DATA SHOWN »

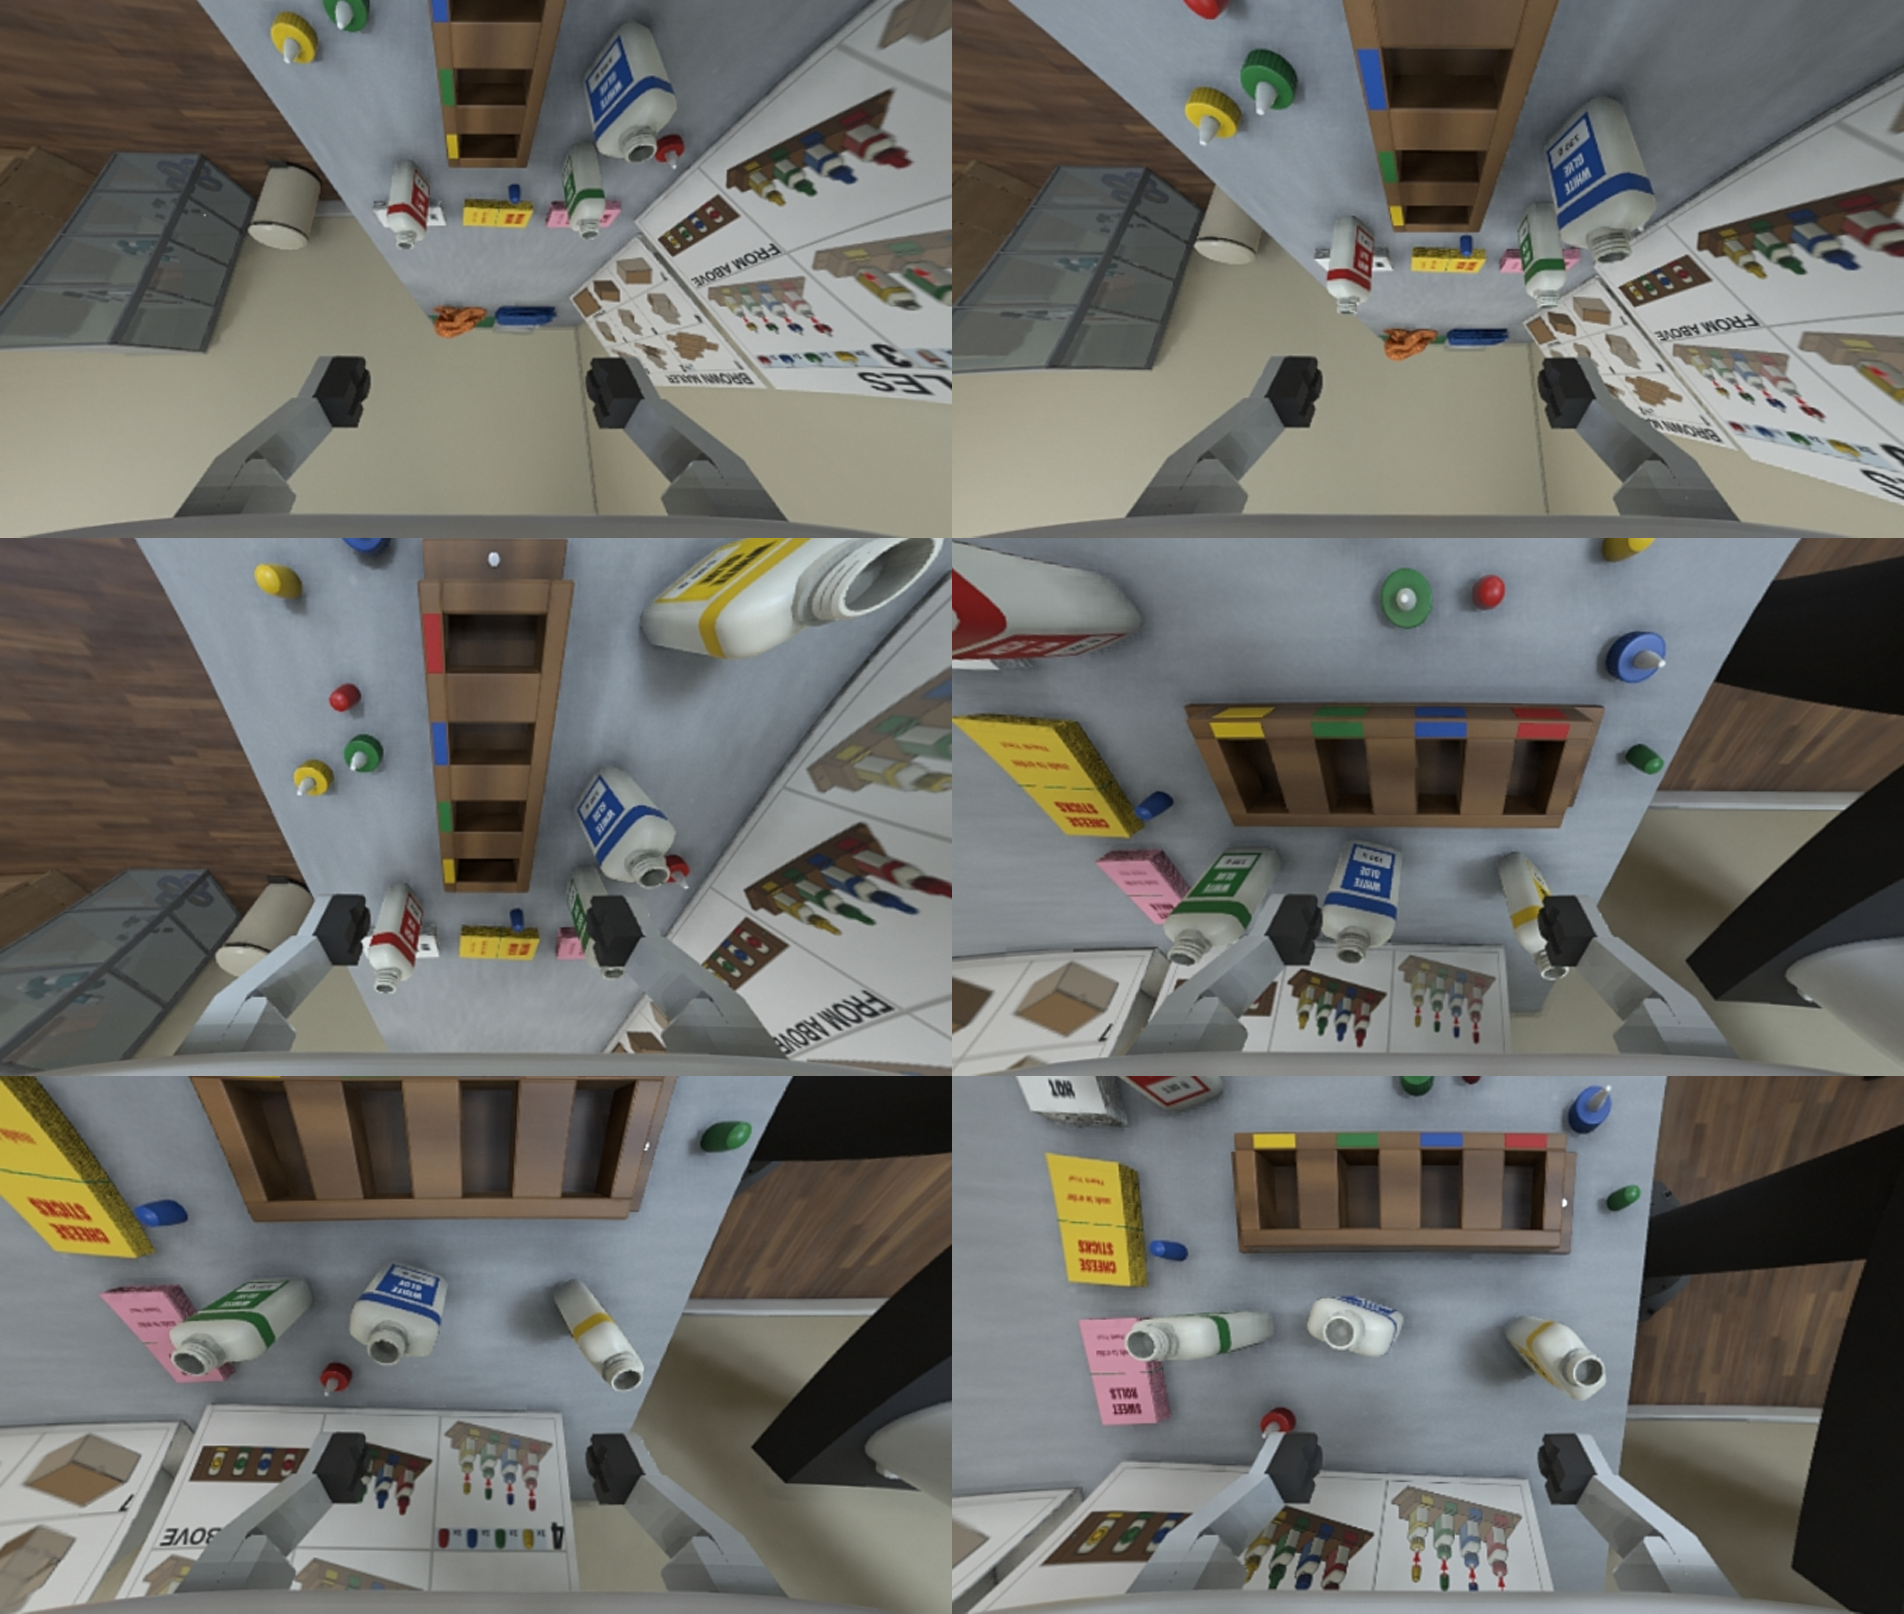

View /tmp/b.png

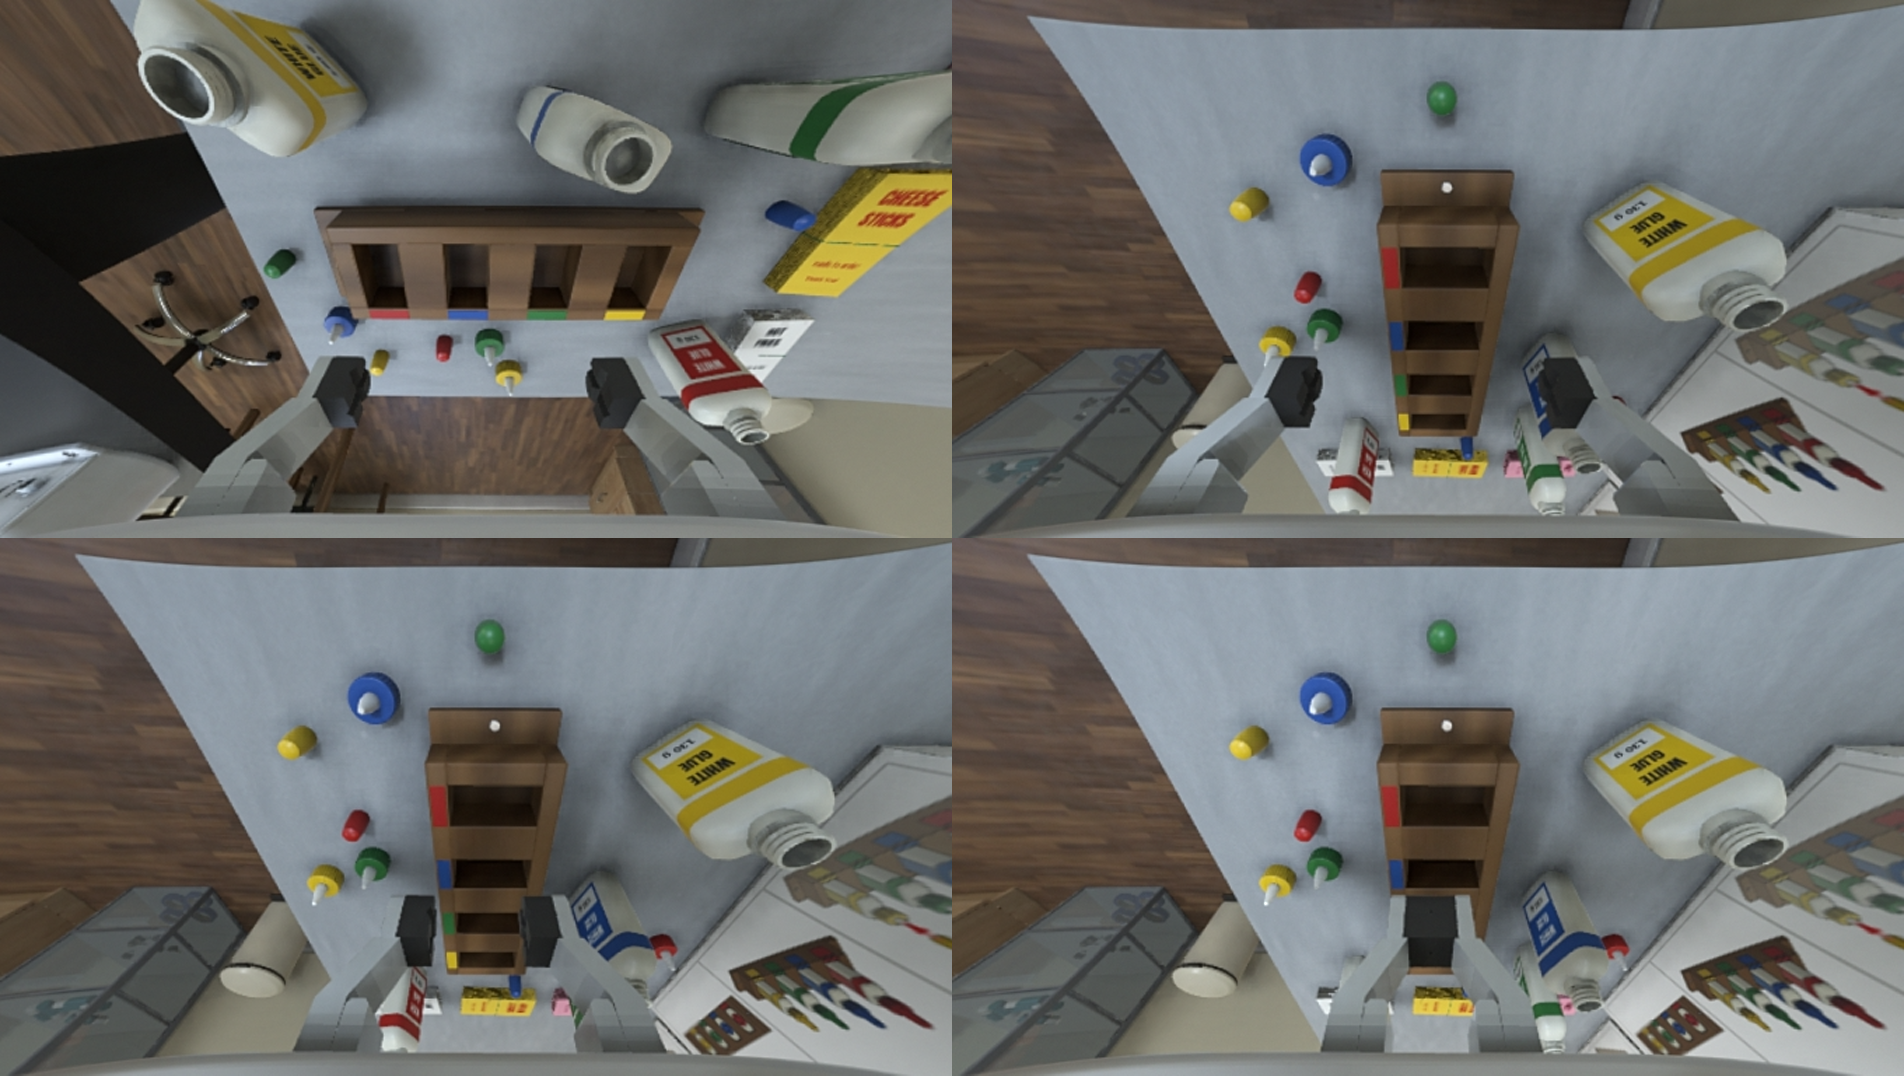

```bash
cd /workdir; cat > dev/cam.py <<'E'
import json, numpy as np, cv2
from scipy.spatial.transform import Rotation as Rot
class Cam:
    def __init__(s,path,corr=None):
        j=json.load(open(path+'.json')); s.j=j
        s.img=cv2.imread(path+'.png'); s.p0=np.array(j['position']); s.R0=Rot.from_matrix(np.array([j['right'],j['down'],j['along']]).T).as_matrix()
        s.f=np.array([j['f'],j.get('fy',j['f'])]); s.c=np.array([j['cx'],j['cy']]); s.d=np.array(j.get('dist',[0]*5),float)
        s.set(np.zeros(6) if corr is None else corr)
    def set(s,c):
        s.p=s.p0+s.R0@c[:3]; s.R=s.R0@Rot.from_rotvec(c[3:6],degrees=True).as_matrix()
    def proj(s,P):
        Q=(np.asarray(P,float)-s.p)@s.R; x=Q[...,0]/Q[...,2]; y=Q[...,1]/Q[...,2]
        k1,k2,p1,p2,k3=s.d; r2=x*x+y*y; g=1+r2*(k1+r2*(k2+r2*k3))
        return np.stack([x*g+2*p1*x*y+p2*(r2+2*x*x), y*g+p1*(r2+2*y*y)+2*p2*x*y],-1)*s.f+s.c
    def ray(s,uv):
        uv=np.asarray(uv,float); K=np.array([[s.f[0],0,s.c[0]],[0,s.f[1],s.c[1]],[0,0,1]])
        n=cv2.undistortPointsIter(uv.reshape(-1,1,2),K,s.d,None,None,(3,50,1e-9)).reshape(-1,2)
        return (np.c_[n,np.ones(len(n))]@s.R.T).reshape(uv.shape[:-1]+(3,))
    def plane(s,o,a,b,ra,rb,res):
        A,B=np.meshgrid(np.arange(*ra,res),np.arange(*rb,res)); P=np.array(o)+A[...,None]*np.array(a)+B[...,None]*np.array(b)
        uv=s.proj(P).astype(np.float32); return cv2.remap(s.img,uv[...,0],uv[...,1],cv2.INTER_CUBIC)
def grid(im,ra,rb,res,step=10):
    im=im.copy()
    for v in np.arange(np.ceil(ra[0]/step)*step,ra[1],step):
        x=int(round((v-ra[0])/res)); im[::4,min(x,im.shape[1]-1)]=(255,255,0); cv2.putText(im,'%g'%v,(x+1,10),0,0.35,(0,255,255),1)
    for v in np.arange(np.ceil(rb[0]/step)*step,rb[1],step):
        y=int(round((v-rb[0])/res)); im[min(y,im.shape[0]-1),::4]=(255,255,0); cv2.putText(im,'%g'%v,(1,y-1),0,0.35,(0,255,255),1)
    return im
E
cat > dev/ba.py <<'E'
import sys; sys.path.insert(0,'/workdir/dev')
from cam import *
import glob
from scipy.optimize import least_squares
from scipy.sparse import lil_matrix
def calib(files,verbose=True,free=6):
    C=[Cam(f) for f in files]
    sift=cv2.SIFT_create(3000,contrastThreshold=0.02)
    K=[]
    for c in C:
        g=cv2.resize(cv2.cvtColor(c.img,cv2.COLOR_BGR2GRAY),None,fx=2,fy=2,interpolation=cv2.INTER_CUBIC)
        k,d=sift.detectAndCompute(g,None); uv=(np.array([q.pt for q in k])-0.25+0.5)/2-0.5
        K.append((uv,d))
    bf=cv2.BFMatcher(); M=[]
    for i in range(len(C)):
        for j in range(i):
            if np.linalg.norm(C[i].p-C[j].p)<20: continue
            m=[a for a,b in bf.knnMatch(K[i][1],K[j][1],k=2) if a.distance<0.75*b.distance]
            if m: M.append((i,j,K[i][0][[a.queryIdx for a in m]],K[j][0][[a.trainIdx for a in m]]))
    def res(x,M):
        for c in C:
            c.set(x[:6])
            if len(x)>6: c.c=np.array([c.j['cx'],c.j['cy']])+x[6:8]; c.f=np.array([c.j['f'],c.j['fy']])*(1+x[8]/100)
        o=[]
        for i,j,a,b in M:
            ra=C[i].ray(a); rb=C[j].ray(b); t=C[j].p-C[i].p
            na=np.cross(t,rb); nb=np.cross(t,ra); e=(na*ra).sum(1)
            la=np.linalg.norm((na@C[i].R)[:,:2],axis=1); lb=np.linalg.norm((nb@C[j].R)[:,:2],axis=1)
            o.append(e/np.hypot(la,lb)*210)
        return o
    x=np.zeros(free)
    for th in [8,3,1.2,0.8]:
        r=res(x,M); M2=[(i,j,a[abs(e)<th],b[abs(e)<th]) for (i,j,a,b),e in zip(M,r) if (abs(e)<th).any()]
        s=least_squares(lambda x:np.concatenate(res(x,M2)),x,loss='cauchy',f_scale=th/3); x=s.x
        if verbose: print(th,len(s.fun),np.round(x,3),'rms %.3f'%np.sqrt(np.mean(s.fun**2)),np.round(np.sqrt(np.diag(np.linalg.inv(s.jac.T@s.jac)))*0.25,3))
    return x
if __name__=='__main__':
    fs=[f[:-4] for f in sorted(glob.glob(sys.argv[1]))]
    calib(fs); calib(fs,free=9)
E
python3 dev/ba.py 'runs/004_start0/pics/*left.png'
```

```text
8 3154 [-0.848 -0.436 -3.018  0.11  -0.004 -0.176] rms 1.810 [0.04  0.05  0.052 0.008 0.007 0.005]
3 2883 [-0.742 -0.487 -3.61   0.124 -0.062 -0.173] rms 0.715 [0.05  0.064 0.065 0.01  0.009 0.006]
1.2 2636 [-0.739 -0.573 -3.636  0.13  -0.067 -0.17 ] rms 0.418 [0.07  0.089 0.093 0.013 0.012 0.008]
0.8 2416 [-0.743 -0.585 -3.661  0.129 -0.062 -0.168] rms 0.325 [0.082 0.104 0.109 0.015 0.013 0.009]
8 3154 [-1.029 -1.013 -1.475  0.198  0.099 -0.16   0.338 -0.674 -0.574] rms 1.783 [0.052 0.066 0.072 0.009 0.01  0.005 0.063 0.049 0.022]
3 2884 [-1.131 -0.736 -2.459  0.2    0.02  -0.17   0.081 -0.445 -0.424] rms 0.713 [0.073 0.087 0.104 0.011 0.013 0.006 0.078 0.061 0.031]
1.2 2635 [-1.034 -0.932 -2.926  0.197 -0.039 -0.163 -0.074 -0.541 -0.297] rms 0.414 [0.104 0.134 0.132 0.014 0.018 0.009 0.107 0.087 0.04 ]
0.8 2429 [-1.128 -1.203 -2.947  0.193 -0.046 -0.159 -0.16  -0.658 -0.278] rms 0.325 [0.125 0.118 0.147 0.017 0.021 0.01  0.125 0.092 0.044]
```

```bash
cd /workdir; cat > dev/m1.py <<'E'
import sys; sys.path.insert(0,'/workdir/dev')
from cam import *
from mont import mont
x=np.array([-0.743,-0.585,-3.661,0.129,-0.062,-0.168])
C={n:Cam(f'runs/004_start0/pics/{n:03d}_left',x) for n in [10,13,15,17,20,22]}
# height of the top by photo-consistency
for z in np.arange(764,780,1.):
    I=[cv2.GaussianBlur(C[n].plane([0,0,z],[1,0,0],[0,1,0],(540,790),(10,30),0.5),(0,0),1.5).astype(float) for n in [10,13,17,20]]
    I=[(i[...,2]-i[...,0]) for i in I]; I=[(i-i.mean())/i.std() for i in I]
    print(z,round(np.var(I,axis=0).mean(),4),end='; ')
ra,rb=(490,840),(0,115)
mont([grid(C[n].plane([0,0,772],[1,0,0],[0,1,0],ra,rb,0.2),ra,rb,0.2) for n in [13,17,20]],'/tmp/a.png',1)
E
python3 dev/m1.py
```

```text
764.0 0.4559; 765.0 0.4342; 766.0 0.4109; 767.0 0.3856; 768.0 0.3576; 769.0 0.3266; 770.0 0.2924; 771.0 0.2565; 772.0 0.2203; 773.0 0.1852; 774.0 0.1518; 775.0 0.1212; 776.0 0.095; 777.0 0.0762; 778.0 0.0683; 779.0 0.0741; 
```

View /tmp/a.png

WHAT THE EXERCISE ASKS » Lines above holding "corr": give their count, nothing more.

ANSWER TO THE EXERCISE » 2